New curators will arise to help us sort through it all. Networks will arise to share this creative bounty. It is as if we have been through a long winter where the only flowers you ever saw were in some exotic orchid greenhouse and suddenly spring arrives and the fields and roadsides everywhere are thick with abundant carpets of velvet flowers blooming in every color.

Actually I like the lowly common dandelions. And cat videos. And Etsy crafts. This great blooming of art, from the most basic to the most highbrow, is to be celebrated. But it is time to mentally unhitch art from the cart we have been making it drag around, which is the stated need to make it pay us money.

This is the dawning age of everyone as artist. The age of the gatekeeper is over. You don’t need a degree in art. You might get one to help you understand it, but not to do it. Most of us do not get a degree in talking, or walking, or eating, or singing or lovemaking, though all of these things do require immersion in the culture to learn and do well. There is some technical mastery in involved, but this is no mystic priesthood.  Art is no different.

This is an age in which you can, for the first time since we lived in isolated tribes, just do it and share it with everyone. Only now the tribe is global. You have the whole world in which to look for and find the ones who like the things you do. This is not a problem!  This is awesome!

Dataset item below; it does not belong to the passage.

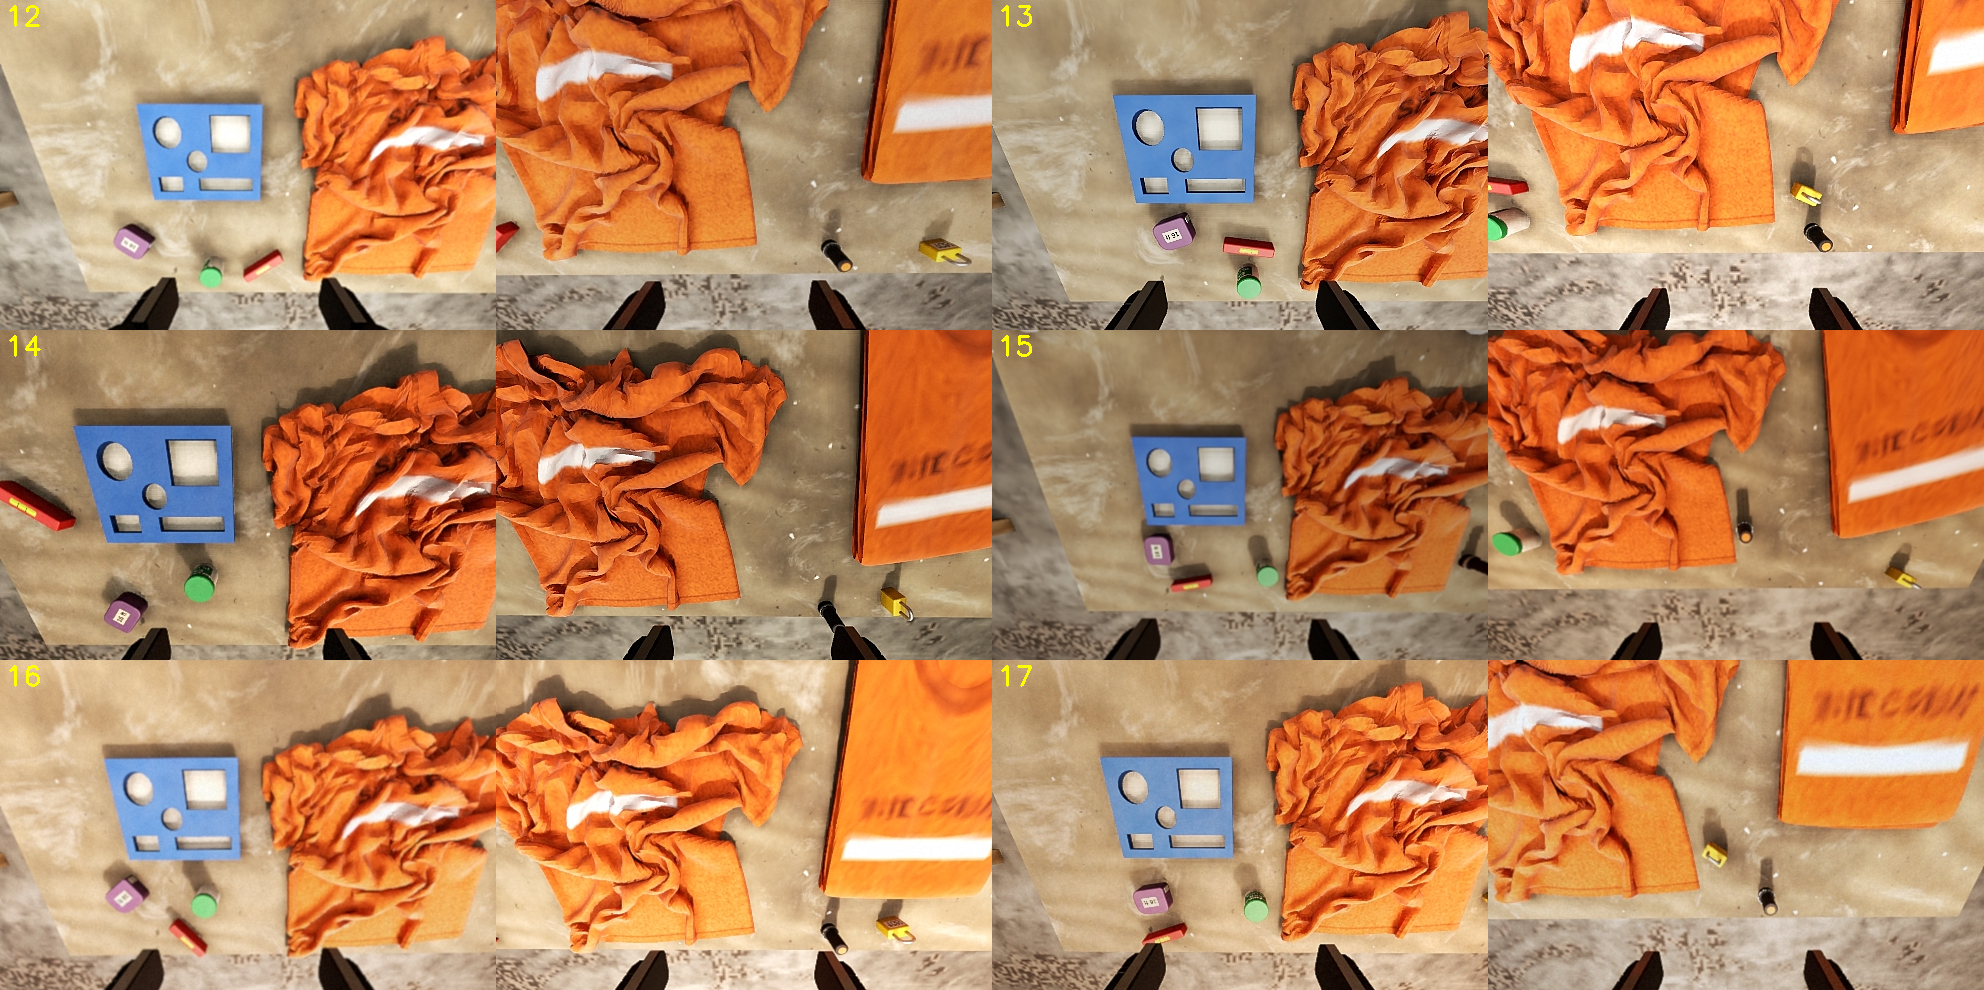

In the past, you needed to have money if you wanted to be an artist. You needed a patron. Customers, to buy your work. A job on the side at a university to train others that they needed to appreciate and buy your work. A network, a circle, a fan base, a mailing list, a go-fund-me, a spouse or relative to support you.

“Art is the only serious thing in the world. And the artist is the only person who is never serious.”- Oscar Wilde

But now, you can just do it. Yes, the math does not support superstars anymore, especially if we are all artists now. If everyone is either an artist now, or about to realize that they are, there will soon be a one to one relationship of artist to art appreciators, formerly called “consumers.” You will not become a superstar. Nobody will. But do we need superstar eaters? Superstar sleepers? 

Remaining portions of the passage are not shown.